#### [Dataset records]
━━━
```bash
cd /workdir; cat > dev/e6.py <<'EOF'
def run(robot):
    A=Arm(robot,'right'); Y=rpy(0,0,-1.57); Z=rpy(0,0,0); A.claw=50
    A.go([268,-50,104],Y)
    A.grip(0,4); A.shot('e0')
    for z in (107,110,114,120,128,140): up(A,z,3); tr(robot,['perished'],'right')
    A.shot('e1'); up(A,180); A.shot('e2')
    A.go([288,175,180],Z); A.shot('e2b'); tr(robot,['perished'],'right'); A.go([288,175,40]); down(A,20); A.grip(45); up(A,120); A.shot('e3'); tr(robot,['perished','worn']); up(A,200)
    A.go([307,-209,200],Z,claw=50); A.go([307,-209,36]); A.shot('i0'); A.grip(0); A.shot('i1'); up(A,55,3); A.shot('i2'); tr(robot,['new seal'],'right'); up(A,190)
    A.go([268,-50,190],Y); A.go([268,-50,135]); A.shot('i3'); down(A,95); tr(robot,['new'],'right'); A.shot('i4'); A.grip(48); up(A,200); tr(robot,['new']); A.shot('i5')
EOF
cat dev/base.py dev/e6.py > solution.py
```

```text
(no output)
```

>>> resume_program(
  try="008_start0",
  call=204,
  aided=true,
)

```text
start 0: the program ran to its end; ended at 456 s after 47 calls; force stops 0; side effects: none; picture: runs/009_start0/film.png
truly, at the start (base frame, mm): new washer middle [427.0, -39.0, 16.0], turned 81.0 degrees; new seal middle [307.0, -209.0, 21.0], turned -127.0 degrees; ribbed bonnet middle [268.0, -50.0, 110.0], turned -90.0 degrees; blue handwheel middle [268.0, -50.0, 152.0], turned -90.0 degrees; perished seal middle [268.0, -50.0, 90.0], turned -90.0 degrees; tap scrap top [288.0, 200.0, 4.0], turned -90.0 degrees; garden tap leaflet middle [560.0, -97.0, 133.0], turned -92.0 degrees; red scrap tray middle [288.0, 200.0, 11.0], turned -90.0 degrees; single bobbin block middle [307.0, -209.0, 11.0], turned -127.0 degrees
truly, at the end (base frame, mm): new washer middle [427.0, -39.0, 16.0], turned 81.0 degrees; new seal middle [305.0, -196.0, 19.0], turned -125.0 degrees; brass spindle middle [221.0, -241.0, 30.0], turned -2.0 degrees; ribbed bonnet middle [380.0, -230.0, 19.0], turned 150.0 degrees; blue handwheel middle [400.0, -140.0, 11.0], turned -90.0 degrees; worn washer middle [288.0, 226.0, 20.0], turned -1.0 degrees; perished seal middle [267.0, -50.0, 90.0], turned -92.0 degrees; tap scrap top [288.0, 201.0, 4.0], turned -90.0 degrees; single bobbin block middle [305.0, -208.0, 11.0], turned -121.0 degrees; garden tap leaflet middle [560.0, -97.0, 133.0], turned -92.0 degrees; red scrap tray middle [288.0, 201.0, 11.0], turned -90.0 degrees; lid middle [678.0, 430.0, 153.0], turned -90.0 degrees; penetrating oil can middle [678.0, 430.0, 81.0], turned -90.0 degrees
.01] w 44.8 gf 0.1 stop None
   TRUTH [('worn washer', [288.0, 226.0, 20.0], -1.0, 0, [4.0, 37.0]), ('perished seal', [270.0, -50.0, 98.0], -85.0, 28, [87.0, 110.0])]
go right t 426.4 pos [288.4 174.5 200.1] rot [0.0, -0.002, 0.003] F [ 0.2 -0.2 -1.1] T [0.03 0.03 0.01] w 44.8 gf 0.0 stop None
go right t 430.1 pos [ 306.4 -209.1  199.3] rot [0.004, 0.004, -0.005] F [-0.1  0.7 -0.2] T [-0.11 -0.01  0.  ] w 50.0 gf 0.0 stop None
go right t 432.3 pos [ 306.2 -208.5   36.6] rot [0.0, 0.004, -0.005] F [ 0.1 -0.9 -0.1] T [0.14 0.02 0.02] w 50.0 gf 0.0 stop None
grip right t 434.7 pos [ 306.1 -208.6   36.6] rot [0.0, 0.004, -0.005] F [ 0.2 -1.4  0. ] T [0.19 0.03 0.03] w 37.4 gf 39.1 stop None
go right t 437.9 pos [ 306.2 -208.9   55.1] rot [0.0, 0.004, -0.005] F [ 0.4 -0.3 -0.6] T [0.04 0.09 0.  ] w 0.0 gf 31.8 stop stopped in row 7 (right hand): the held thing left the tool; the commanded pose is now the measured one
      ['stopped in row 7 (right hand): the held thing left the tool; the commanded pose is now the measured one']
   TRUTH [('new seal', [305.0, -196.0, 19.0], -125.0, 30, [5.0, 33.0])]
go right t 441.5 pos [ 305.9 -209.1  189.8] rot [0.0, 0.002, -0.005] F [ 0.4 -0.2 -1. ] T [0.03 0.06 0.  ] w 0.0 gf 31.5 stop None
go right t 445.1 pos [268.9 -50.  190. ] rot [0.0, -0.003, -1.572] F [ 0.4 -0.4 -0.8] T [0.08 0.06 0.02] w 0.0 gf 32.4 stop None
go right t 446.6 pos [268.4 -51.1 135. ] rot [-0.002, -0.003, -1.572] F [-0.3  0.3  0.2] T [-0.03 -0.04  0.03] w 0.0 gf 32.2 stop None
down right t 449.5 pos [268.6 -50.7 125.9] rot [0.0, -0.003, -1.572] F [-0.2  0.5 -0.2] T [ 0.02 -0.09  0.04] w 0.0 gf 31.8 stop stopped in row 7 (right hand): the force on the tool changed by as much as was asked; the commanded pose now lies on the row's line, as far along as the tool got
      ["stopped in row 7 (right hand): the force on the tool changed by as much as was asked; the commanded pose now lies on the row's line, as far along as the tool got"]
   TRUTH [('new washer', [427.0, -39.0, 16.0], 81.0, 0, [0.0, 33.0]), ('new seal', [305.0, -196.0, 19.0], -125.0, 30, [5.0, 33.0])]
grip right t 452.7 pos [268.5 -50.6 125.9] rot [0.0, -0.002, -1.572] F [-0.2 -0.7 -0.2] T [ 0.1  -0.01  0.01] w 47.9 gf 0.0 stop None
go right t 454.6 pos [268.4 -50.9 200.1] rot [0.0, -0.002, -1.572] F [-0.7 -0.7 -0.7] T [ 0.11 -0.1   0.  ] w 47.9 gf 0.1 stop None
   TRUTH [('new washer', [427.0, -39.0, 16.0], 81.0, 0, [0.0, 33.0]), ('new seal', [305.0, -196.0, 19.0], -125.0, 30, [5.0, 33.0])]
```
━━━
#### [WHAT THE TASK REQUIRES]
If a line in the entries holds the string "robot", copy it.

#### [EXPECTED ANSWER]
def run(robot):
    A=Arm(robot,'right'); Y=rpy(0,0,-1.57); Z=rpy(0,0,0); A.claw=50
    for z in (107,110,114,120,128,140): up(A,z,3); tr(robot,['perished'],'right')
    A.go([288,175,180],Z); A.shot('e2b'); tr(robot,['perished'],'right'); A.go([288,175,40]); down(A,20); A.grip(45); up(A,120); A.shot('e3'); tr(robot,['perished','worn']); up(A,200)
    A.go([307,-209,200],Z,claw=50); A.go([307,-209,36]); A.shot('i0'); A.grip(0); A.shot('i1'); up(A,55,3); A.shot('i2'); tr(robot,['new seal'],'right'); up(A,190)
    A.go([268,-50,190],Y); A.go([268,-50,135]); A.shot('i3'); down(A,95); tr(robot,['new'],'right'); A.shot('i4'); A.grip(48); up(A,200); tr(robot,['new']); A.shot('i5')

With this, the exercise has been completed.